Nilai rugi per saham RIM mencapai 27 sen, nilai ini dinilai tidak terlalu buruk ketimbang perkiraan pelaku pasar yang memperkirakan rugi per saham adalah 46 sen. Namun harga saham RIM pada perdagangan kemarin naik 18%.

"Di samping adanya perubahan yang kami lakukan di organisasi, hasil kuartal kedua ini memperlihatkan RIM melakukan progres finansial dan operasional sepanjang transisi ini," ujar Presiden Direktur RIM Thorsten Heins dikutip dari AFP, Jumat (28/9/2012).

Heins mengatakan, ponsel BlackBerry 10 yang akan diluncurkan RIM siap berkometisi dengan iPhone keluaran Apple dan ponsel Android. "BlackBerry 10 bakal diluncurkan kuartal I-2013," ujar Heins.

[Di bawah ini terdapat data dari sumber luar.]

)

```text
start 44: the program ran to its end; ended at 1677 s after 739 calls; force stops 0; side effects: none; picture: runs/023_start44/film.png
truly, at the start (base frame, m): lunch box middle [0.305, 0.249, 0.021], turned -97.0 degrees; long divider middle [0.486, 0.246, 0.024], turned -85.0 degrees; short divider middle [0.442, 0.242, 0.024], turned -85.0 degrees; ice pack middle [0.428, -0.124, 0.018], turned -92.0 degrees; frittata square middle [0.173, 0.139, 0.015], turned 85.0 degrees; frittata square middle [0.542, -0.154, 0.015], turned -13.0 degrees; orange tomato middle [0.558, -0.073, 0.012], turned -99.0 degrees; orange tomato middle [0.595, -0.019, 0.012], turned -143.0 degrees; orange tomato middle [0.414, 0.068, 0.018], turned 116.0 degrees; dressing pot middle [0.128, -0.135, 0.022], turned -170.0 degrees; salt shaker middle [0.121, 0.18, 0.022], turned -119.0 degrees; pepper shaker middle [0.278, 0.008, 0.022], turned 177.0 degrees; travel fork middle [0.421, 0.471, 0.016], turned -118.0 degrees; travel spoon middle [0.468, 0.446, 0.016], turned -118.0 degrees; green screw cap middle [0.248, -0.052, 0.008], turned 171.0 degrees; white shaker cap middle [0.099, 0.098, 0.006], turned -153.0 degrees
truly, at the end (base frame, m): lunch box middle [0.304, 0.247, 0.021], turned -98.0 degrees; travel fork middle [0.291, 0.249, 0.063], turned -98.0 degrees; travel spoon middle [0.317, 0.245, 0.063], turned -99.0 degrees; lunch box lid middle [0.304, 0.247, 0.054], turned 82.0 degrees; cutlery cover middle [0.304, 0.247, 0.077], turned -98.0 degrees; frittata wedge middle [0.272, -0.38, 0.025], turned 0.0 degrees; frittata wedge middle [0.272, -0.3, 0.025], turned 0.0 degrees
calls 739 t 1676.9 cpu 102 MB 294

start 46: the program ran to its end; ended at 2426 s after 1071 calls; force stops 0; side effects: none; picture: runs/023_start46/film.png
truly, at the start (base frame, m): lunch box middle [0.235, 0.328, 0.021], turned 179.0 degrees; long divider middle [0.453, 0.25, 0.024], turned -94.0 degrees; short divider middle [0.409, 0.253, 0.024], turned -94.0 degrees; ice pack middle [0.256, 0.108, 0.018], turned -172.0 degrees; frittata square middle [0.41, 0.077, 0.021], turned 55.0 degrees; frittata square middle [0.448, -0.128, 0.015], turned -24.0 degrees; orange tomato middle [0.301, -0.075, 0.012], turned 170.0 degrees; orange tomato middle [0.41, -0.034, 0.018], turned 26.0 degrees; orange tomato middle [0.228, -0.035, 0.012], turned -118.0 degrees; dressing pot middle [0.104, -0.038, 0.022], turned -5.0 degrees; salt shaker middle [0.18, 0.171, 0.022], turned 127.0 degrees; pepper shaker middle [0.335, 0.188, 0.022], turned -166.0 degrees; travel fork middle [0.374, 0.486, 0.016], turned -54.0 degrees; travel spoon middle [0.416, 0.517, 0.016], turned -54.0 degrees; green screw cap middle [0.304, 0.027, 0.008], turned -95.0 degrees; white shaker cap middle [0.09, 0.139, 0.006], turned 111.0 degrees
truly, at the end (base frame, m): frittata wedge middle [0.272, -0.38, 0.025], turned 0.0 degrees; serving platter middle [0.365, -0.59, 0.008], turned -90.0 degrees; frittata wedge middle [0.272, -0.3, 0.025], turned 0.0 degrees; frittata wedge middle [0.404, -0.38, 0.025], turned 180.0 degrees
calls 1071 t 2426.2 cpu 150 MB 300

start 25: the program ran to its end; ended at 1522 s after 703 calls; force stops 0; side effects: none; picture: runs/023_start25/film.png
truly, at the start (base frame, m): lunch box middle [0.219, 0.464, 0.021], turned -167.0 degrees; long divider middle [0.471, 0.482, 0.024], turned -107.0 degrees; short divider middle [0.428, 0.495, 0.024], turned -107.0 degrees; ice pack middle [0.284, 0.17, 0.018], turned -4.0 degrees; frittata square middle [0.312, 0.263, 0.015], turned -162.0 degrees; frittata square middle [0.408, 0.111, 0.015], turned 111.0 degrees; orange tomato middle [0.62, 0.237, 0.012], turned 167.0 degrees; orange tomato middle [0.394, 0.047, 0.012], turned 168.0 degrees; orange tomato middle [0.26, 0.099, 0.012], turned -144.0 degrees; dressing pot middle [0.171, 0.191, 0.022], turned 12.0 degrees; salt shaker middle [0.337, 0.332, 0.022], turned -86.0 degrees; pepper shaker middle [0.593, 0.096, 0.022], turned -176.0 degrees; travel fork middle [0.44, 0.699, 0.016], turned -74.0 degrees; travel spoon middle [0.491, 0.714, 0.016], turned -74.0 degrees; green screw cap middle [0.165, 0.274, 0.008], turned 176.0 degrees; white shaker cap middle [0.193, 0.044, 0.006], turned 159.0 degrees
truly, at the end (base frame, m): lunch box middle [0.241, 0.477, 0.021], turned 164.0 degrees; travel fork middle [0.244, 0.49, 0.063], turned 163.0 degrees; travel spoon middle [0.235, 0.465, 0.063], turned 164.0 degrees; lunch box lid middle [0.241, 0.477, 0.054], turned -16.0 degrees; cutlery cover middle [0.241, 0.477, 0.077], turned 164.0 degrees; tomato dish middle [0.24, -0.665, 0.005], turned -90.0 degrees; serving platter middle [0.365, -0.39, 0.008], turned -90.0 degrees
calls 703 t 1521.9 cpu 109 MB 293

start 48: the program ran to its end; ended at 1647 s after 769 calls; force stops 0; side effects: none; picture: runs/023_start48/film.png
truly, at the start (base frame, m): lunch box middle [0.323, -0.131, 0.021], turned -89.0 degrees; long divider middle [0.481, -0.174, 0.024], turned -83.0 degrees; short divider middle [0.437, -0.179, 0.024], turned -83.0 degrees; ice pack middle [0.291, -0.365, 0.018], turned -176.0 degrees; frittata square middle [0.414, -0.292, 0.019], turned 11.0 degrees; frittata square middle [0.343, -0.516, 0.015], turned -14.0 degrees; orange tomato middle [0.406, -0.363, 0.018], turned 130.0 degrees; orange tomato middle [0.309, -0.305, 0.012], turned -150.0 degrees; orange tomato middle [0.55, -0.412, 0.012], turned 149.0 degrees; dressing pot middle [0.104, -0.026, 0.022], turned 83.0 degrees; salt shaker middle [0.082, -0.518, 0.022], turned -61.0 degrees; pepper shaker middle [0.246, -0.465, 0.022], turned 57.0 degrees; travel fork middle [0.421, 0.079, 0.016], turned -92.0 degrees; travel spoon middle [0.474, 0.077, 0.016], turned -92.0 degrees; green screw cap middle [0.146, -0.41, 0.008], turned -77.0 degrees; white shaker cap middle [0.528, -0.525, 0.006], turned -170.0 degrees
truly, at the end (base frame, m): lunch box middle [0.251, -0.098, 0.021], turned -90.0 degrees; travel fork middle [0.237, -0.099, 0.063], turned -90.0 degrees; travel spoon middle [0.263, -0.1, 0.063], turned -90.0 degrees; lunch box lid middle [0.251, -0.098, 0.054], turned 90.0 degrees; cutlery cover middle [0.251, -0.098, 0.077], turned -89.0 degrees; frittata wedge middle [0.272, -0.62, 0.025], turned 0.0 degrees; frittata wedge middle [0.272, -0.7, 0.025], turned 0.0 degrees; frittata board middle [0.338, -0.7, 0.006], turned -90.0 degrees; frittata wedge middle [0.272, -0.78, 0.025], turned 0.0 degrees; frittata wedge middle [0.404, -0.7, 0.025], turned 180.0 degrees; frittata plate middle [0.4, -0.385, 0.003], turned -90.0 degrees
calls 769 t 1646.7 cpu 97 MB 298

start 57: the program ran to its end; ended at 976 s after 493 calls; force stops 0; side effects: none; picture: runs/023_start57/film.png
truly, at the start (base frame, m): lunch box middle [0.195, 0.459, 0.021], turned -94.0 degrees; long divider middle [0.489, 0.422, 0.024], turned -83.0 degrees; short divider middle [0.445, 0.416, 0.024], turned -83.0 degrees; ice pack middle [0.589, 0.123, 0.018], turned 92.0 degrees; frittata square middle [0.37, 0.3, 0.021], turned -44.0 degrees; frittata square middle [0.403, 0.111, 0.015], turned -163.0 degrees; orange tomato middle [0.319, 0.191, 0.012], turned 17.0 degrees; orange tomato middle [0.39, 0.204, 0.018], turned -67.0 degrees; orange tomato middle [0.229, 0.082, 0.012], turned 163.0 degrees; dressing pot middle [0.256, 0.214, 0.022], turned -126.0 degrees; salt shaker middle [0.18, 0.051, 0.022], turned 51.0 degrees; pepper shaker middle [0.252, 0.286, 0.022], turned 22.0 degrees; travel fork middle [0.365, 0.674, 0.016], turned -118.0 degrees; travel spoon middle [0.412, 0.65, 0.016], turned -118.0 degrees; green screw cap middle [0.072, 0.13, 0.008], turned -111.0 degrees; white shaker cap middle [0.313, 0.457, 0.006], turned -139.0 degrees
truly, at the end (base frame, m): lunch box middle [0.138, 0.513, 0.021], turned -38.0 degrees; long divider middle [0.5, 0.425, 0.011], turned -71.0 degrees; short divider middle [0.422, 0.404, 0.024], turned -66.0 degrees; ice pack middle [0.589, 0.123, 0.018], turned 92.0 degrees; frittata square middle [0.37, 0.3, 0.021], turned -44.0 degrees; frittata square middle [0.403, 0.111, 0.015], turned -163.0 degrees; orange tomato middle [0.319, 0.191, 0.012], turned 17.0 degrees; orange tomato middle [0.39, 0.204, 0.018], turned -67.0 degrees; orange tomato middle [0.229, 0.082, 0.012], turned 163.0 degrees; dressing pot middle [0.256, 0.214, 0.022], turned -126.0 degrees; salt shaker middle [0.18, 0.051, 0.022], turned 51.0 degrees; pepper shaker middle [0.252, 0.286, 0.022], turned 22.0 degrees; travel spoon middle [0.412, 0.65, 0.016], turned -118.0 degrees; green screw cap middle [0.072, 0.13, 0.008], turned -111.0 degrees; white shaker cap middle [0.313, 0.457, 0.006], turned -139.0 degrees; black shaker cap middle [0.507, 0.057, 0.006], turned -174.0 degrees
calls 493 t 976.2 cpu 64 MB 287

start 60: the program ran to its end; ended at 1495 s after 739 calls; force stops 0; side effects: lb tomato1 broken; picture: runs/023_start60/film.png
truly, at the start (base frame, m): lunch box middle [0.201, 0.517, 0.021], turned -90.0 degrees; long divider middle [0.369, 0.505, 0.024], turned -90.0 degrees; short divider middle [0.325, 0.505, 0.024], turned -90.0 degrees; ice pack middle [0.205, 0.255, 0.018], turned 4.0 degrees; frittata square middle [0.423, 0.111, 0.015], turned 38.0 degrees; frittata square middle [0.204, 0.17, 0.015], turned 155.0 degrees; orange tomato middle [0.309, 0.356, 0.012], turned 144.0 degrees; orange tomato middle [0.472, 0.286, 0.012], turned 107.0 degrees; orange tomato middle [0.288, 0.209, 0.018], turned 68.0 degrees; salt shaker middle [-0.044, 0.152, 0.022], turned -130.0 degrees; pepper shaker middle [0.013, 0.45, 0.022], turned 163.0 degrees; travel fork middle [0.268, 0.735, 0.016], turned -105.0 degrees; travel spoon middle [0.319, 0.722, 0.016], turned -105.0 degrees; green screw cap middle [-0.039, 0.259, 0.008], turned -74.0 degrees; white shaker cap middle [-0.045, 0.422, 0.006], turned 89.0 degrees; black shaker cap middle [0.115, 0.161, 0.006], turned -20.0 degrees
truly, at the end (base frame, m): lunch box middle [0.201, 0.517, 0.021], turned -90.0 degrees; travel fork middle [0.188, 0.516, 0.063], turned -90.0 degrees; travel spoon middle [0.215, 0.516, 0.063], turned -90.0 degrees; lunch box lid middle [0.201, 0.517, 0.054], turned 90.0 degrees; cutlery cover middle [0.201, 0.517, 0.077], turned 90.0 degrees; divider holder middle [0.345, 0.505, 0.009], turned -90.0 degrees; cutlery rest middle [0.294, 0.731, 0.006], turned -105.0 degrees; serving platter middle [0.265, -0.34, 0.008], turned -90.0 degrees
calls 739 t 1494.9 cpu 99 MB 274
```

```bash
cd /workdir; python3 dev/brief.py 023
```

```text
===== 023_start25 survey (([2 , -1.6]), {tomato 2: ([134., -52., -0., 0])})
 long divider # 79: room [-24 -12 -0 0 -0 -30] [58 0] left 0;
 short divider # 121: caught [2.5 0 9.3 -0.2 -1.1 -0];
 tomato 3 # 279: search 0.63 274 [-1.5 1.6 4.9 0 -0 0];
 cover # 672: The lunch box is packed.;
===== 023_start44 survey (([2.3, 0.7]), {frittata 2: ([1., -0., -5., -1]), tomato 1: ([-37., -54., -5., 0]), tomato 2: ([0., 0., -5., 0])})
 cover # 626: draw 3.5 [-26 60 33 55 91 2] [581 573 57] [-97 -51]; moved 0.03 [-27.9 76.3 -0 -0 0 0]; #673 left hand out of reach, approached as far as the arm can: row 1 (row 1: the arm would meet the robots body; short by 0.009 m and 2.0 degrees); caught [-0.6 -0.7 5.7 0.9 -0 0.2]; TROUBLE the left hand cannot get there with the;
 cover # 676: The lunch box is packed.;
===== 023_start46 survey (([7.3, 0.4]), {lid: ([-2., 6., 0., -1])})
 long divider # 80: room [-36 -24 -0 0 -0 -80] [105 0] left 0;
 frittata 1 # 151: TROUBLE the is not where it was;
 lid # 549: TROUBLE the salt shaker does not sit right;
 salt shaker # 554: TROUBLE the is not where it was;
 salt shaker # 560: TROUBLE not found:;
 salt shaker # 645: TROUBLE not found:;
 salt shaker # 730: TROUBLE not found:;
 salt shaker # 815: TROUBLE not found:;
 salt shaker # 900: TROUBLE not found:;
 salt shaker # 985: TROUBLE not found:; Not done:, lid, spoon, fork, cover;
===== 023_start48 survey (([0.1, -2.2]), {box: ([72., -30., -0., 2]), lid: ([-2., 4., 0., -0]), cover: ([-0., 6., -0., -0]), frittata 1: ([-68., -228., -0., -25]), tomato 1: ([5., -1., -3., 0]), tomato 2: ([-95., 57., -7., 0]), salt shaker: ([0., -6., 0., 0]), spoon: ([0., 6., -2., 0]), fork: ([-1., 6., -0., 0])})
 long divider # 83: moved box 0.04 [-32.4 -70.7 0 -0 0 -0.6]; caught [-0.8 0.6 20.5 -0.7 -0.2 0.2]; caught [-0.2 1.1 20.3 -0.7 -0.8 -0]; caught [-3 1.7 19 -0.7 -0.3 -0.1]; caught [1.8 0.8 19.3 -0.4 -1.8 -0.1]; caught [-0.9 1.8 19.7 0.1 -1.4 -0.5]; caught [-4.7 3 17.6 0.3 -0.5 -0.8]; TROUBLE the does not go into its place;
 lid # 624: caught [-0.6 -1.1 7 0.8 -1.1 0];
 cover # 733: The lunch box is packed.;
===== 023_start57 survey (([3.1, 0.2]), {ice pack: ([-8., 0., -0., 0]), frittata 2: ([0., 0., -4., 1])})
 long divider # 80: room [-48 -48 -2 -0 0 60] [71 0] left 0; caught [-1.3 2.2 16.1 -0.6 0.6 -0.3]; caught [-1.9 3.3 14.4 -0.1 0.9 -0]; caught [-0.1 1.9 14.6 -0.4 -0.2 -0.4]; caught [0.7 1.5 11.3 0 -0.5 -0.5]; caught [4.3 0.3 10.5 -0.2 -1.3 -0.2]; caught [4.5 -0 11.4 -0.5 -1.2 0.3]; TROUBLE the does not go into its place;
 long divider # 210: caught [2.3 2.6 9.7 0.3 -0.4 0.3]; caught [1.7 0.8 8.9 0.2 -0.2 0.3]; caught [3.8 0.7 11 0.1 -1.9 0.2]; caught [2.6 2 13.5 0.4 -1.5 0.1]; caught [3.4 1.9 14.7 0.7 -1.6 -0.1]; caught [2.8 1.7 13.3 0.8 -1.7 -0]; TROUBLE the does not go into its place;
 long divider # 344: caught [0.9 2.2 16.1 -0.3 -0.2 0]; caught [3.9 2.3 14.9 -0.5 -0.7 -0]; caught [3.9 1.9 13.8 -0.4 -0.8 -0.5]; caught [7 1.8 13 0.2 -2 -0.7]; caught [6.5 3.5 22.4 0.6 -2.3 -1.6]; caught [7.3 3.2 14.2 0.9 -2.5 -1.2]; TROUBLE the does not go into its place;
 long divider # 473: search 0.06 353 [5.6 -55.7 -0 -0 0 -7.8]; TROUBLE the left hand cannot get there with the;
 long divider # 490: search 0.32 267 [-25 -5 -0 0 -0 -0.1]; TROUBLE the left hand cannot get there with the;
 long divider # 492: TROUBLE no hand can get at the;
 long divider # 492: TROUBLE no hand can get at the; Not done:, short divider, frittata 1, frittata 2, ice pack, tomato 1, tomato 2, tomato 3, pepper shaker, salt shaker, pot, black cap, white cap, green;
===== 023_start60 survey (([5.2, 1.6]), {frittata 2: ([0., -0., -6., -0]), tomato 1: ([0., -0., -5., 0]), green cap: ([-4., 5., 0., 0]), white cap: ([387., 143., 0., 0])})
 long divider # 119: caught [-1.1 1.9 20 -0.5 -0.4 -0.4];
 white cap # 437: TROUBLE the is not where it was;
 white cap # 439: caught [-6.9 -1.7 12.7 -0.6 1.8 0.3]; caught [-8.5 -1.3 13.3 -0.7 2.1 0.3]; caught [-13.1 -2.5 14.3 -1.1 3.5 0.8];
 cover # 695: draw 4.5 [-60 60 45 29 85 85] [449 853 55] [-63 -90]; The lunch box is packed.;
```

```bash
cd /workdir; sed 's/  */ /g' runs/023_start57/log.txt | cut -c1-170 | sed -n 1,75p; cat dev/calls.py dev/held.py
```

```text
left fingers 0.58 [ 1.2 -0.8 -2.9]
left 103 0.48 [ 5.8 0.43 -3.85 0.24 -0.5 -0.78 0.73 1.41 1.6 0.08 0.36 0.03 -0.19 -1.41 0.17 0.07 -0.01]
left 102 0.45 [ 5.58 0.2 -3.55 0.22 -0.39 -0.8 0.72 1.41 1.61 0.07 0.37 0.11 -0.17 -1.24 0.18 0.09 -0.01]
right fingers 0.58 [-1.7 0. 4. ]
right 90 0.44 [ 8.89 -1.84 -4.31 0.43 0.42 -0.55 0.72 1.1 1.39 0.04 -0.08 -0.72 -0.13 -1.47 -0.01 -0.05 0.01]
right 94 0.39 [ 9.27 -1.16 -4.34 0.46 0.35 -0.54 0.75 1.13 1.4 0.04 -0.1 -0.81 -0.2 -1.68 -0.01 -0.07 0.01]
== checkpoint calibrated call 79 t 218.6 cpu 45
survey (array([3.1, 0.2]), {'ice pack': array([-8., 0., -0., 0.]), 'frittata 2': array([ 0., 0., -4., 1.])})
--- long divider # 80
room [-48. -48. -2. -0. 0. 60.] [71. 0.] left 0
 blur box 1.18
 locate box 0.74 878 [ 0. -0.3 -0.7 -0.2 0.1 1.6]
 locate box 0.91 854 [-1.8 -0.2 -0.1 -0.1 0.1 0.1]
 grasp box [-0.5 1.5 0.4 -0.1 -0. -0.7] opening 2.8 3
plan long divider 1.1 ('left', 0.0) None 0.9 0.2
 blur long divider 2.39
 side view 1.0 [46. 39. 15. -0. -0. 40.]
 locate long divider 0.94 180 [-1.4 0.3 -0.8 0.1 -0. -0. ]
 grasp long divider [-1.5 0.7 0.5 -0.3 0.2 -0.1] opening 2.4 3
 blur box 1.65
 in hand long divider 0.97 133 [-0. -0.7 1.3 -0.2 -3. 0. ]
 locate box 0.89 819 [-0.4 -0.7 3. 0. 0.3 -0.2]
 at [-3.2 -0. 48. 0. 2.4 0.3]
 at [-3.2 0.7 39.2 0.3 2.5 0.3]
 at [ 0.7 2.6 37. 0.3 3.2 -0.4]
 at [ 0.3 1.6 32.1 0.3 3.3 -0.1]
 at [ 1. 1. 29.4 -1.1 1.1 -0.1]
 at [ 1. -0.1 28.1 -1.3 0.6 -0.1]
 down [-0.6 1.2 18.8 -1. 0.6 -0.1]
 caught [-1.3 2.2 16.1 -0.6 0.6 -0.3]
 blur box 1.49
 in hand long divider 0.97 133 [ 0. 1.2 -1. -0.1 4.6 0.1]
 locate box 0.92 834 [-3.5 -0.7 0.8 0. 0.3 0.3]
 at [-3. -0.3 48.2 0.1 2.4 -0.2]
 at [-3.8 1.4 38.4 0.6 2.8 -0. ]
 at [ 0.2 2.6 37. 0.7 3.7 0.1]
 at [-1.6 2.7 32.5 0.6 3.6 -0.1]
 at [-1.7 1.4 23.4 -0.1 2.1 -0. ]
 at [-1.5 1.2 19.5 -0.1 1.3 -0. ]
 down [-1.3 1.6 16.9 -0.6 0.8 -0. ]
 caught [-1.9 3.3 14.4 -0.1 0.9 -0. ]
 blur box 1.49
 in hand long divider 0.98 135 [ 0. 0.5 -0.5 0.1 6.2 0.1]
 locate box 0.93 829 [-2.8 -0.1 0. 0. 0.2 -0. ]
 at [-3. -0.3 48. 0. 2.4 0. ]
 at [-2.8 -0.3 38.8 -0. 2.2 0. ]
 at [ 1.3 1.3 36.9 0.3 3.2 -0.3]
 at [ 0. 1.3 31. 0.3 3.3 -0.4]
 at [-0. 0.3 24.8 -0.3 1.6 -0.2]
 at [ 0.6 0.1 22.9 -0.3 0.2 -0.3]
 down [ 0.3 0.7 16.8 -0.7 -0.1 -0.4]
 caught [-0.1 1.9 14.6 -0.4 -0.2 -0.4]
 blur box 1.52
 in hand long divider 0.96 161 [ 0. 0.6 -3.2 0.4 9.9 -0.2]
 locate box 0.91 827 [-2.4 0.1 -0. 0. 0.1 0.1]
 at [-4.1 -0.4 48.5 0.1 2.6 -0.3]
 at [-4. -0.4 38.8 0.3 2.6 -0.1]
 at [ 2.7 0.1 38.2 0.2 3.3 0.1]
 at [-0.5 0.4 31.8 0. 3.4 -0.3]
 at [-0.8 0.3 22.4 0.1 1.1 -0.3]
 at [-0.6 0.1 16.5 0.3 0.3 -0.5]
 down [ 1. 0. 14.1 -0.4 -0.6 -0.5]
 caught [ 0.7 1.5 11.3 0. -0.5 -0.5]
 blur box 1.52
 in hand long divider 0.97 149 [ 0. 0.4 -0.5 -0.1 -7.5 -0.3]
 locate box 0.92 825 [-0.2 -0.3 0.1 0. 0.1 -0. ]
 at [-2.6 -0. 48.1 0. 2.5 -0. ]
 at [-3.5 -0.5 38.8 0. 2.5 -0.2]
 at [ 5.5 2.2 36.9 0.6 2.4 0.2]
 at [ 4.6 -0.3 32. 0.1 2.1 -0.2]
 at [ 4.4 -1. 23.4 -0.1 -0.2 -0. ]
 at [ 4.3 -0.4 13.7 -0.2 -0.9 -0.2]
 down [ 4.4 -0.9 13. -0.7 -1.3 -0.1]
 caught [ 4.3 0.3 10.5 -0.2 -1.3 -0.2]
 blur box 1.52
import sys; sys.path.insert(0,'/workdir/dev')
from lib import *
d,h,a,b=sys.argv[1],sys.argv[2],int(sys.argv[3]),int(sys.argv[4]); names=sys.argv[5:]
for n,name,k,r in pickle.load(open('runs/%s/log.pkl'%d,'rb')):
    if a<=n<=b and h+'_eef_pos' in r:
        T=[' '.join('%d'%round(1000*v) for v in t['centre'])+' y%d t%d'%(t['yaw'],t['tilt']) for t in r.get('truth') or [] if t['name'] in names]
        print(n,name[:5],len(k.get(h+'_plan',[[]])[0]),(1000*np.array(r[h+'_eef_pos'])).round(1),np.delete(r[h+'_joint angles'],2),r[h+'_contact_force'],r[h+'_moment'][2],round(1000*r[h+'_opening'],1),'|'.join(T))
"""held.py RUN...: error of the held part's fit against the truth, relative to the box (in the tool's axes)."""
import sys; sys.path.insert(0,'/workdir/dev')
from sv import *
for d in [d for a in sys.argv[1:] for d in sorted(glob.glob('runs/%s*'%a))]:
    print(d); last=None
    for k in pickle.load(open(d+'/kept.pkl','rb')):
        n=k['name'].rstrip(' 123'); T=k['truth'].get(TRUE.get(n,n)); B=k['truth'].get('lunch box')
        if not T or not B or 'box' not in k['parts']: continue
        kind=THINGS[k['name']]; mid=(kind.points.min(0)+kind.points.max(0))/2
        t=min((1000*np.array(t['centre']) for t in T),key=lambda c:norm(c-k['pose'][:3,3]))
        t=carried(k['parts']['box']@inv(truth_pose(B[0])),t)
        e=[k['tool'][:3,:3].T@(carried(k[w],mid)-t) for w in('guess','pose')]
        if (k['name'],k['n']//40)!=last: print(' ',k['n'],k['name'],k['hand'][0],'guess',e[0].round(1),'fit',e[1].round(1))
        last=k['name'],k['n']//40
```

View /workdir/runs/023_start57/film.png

Peluncuran BlackBerry 10 ini mundur dari rencana awal yaitu di akhir 2012 ini.

RIM menyatakan, pendapatannya di kuartal kedua tahun fiskalnya naik 2% menjadi US$ 2,9 miliar dibanding kuartal sebelumnya. Namun pendapatan ini turun 31% dibanding kuartal yang sama tahun sebelumnya.

Perusahaan ini juga mengaku telah menjual 7,4 juta BlackBerry dan 130 ribu tablet BlackBerry PlayBook. Saat ini jumlah pelanggan BlackBerry di seluruh dunia mencapai 80 juta dan posisi kas naik menjadi US$ 2,3 miliar.